IHSG Hari Ini Anjlok, Analis: Koreksi Bukan Cerminan Fundamental
Indeks Harga Saham Gabungan (IHSG). Indeks Harga Saham Gabungan (IHSG) ditutup menguat pada perdagangan Senin (26/1/2026). IHSG naik 24,32 poin atau 0,27 persen ke level 8.975,33.()
13:36
28 Januari 2026

IHSG Hari Ini Anjlok, Analis: Koreksi Bukan Cerminan Fundamental

Indeks Harga Saham Gabungan (IHSG) pada perdagangan Rabu (28/1/2026) dibuka di zona merah. Pada awal sesi, IHSG berada di level 8.393,51.

IHSG anjlok lebih dari 6 persen dibandingkan penutupan sebelumnya.

Hingga pukul 10.45 WIB, aktivitas perdagangan terpantau sangat aktif. Total volume transaksi mencapai 336,4 miliar saham dengan nilai transaksi sebesar Rp 23,4 triliun.

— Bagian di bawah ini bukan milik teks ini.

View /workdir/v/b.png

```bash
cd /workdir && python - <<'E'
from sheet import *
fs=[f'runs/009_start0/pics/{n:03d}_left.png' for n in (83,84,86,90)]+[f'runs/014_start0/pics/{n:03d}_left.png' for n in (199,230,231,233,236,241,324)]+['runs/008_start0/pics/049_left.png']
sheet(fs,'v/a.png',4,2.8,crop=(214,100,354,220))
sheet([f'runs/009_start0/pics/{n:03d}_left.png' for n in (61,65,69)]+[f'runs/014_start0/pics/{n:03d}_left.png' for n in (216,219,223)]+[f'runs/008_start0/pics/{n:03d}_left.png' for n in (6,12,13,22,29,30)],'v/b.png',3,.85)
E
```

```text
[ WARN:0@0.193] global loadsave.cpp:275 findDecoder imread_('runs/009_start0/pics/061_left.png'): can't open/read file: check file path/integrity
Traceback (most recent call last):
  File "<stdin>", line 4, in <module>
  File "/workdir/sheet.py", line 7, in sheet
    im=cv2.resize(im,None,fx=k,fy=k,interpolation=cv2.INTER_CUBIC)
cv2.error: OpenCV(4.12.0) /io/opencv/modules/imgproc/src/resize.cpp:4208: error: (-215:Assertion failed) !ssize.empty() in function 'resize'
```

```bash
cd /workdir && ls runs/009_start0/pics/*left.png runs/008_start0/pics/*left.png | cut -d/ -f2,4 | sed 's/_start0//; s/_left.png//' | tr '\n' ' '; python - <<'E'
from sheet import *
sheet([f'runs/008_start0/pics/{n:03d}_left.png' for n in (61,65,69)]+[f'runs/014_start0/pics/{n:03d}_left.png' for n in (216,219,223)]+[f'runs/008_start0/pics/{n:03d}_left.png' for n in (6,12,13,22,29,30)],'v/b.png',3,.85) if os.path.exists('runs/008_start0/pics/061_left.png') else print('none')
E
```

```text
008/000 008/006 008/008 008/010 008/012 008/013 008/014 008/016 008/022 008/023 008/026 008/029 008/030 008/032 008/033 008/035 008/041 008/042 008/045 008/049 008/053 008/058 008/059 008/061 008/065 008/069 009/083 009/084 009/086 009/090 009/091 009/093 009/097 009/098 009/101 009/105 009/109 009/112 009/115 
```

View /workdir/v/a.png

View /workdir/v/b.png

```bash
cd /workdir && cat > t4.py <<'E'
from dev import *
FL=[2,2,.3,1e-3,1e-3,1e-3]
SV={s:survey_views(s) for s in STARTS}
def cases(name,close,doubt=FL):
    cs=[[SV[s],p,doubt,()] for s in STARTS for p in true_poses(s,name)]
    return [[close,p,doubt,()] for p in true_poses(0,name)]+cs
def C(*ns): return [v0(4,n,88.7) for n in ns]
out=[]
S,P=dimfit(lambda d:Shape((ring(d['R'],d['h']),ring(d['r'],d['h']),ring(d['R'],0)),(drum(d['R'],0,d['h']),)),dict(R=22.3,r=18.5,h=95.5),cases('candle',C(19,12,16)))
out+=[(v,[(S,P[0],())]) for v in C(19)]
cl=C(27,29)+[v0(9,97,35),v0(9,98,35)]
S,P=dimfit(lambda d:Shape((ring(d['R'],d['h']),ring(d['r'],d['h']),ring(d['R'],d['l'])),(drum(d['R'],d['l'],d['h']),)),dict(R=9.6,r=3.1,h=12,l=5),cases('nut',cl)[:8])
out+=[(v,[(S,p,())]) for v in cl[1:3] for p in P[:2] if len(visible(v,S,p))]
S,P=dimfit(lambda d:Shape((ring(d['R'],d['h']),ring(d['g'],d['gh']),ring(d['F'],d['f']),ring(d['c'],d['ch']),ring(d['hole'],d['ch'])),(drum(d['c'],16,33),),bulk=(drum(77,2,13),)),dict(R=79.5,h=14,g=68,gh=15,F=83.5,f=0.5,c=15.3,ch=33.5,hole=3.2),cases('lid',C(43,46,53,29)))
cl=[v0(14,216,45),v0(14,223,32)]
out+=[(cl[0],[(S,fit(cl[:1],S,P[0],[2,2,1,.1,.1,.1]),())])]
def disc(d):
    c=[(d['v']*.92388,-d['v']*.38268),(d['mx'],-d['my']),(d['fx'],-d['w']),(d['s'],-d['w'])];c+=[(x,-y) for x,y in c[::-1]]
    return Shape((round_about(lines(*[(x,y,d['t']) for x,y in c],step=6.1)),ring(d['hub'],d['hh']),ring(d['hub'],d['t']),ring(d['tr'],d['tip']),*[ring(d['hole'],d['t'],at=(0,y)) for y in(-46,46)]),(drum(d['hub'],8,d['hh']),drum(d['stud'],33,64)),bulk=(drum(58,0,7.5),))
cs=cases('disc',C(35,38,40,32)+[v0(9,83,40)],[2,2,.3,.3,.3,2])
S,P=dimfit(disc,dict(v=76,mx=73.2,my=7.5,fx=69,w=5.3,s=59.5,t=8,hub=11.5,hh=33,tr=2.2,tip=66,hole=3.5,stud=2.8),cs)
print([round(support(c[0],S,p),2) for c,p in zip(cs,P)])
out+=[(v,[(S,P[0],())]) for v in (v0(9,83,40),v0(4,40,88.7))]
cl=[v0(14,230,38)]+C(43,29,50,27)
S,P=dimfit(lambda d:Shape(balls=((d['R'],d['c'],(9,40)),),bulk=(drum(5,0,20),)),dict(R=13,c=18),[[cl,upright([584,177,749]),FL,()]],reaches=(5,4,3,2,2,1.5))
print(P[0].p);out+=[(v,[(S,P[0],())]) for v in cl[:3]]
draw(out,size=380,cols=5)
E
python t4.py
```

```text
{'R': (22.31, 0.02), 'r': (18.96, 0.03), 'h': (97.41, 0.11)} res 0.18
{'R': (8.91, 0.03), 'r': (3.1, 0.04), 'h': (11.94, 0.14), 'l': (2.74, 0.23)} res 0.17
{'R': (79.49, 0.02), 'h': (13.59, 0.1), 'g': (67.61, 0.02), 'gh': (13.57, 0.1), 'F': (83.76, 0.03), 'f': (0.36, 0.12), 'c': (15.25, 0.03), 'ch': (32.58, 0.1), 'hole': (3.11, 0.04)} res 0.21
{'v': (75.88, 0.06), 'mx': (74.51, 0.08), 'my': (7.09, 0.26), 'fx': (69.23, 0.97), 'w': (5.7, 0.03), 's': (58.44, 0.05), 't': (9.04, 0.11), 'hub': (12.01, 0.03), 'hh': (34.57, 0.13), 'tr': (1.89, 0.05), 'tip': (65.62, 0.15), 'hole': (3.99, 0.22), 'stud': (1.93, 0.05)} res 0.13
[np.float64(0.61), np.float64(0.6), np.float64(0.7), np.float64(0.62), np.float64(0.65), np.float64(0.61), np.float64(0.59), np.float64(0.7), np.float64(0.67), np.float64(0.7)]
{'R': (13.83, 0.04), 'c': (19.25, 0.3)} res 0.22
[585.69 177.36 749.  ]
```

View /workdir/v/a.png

Baca juga: IHSG Anjlok, Ini yang Perlu Dilakukan Investor Pemula agar Tak Salah Langkah

Ilustrasi IHSG. Menteri Keuangan (Menkeu) Purbaya Yudhi Sadewa menilai Indeks Harga Saham Gabungan (IHSG) memiliki peluang menembus level 10.000.DOKUMENTASI BEI Ilustrasi IHSG. Menteri Keuangan (Menkeu) Purbaya Yudhi Sadewa menilai Indeks Harga Saham Gabungan (IHSG) memiliki peluang menembus level 10.000.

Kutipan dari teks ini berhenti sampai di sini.